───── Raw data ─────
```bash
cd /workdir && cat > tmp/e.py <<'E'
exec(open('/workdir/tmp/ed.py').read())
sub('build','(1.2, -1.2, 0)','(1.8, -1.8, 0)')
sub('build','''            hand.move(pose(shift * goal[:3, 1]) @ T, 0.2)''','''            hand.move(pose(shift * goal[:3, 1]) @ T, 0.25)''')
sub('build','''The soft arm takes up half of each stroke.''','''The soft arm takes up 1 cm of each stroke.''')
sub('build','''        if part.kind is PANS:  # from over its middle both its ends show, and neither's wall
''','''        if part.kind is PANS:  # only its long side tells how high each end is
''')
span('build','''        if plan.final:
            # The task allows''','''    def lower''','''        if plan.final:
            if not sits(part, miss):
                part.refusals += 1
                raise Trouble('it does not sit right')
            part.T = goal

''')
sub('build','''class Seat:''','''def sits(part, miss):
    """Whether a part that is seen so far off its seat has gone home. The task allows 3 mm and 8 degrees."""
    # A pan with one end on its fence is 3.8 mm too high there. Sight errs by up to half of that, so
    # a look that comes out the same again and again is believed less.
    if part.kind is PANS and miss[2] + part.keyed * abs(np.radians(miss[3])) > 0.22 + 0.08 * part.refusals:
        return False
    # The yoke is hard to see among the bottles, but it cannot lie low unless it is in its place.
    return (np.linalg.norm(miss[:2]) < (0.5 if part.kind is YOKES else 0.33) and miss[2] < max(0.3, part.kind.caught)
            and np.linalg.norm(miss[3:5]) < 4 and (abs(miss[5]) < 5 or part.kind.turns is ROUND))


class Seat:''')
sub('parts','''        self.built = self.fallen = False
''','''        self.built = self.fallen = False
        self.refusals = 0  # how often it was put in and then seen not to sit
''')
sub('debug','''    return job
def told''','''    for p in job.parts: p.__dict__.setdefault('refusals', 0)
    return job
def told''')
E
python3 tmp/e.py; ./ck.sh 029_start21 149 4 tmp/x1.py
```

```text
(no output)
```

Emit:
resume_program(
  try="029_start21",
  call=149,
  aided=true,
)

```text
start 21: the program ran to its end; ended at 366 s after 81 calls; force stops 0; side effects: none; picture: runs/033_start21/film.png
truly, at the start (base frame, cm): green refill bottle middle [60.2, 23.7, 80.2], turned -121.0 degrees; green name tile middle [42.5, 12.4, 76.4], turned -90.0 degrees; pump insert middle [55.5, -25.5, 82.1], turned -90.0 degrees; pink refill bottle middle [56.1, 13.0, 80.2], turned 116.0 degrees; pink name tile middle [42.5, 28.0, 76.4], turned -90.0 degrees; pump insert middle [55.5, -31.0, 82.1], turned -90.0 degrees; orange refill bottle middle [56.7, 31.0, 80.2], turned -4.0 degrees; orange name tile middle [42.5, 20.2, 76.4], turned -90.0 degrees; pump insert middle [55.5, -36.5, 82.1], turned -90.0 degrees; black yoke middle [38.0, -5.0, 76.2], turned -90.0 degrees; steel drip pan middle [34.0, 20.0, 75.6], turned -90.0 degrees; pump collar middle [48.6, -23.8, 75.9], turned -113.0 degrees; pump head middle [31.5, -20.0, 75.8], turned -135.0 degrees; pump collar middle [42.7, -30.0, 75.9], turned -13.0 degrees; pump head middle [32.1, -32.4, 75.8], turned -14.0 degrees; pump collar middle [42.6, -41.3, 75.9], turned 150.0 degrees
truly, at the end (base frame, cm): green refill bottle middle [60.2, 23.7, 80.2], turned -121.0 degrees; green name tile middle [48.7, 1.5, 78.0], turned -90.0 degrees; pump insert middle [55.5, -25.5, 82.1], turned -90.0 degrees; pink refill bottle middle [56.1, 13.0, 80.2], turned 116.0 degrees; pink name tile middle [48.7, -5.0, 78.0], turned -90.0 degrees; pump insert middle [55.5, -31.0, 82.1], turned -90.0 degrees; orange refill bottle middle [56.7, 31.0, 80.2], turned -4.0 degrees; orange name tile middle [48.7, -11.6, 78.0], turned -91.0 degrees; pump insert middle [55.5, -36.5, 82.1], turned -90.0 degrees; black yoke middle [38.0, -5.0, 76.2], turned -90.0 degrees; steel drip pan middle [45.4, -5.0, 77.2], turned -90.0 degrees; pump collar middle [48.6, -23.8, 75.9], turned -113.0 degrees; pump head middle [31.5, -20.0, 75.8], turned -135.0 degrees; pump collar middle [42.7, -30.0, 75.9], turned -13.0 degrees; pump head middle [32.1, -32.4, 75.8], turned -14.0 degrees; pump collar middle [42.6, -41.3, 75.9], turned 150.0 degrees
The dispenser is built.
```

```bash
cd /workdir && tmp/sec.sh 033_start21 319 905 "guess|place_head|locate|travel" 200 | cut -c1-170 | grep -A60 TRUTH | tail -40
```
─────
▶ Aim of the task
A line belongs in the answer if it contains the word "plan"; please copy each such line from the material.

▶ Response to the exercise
span('build','''        if plan.final:
            # The task allows''','''    def lower''','''        if plan.final:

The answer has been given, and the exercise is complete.